What is emotional telepathy? It sounds like a supernatural explanation.

Anyway, poor word choice by me. "Supernatural" is a term with fundamental problems of definition.

Can you provided an explanation that makes use of phenomena that can be reliably verified by scientific methods? Let's apply Occam's Razor here.
 
Materialists play word games when some one asks them what their precious matter is, of what is this pantomime of life constituted?

Perhaps they can explain where this pantomime is, perhaps it is a universe in a jar. Maybe everything is in jars, jars within jars.

Or when, did it pop into existence at some point in the past or was it eternally present?

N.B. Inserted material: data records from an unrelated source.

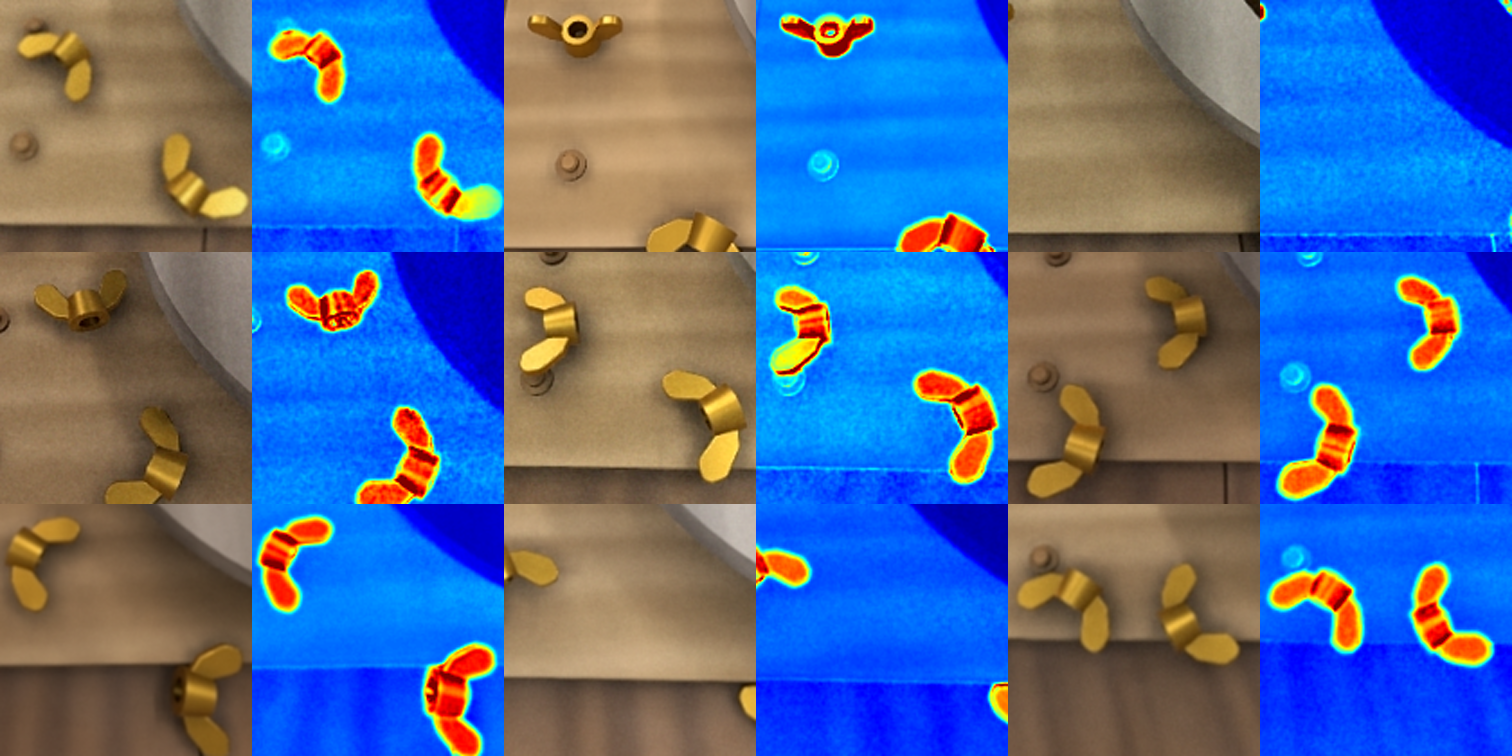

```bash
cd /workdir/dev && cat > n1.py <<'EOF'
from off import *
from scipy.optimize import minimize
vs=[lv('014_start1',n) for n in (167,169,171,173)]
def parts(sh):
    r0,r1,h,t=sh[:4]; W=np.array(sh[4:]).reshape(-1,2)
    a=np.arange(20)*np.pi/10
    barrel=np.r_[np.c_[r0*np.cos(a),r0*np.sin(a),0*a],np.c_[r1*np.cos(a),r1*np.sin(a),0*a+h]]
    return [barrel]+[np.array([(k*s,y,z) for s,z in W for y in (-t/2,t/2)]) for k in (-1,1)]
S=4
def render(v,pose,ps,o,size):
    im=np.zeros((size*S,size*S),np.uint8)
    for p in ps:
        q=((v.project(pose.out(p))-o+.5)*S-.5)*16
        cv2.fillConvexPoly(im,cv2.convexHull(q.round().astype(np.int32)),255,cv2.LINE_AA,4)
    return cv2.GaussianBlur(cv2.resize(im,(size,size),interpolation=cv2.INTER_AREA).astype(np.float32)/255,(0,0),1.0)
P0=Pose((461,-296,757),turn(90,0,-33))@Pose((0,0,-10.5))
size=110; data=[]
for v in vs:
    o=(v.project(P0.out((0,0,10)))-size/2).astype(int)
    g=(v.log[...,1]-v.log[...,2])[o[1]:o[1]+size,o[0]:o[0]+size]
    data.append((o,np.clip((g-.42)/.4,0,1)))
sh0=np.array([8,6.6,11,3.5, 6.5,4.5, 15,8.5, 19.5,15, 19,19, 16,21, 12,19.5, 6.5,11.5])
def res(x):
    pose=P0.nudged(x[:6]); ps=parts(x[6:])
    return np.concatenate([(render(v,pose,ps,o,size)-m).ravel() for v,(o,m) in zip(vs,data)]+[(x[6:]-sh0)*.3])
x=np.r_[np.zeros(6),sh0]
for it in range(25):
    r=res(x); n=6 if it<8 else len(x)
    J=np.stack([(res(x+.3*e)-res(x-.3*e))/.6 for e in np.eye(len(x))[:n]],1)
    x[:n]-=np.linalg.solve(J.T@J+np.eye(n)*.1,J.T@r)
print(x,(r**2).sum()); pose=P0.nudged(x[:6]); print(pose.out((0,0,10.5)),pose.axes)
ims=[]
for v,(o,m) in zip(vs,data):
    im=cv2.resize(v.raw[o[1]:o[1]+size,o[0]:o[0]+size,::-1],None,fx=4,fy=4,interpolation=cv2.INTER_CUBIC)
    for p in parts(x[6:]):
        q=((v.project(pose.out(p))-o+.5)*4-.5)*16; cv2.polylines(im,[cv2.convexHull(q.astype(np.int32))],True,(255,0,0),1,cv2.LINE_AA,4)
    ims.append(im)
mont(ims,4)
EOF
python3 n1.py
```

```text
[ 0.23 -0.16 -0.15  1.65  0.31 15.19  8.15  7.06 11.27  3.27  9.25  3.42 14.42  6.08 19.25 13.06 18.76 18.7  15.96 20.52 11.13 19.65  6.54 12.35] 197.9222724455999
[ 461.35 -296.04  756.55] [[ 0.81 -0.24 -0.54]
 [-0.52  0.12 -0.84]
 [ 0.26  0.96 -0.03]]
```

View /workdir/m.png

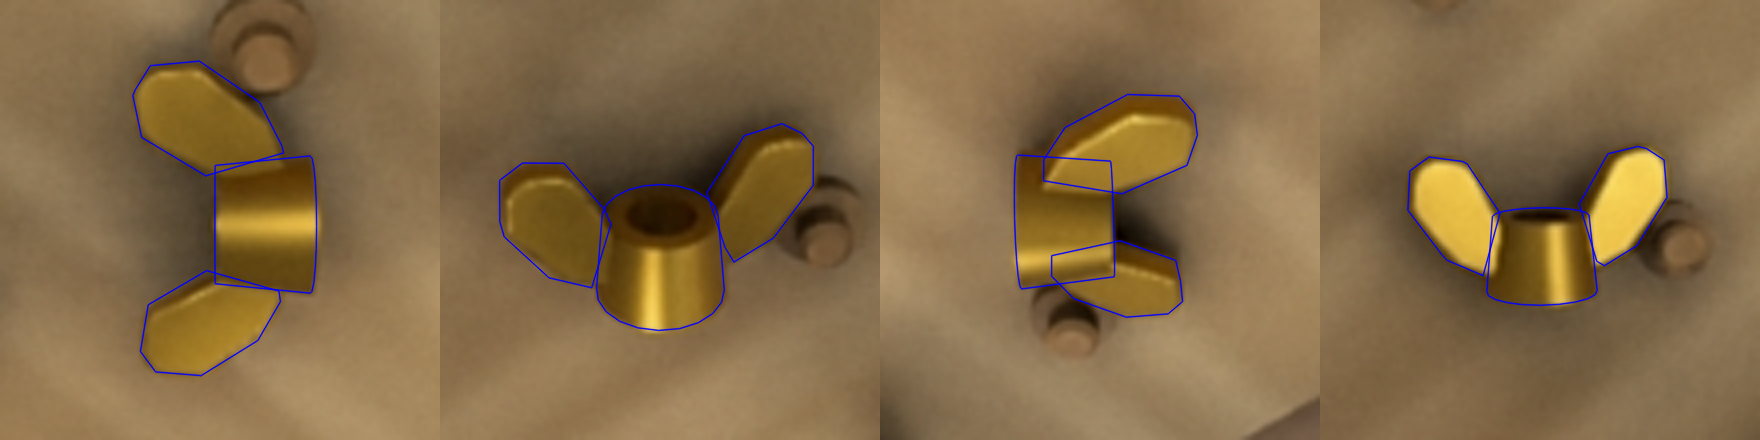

Is it a word game to observe that materialism is adrift in a void, with no rhyme or reason?
It is all word games on all sides. But some word games are better than others.

And which metaphysic is not adrift in a void with no rhyme or reason? We are all in the same boat in that respect.
 
It is all word games on all sides. But some word games are better than others.

And which metaphysic is not adrift in a void with no rhyme or reason? We are all in the same boat in that respect.

Yes indeed, the owl and the pussycat.

Which side of the debate is the owl and which the pussycat, I wonder.

This is why as far as I am concerned the mind is not the means by which to know reality. Only the interpretive tool with which to contemplate it.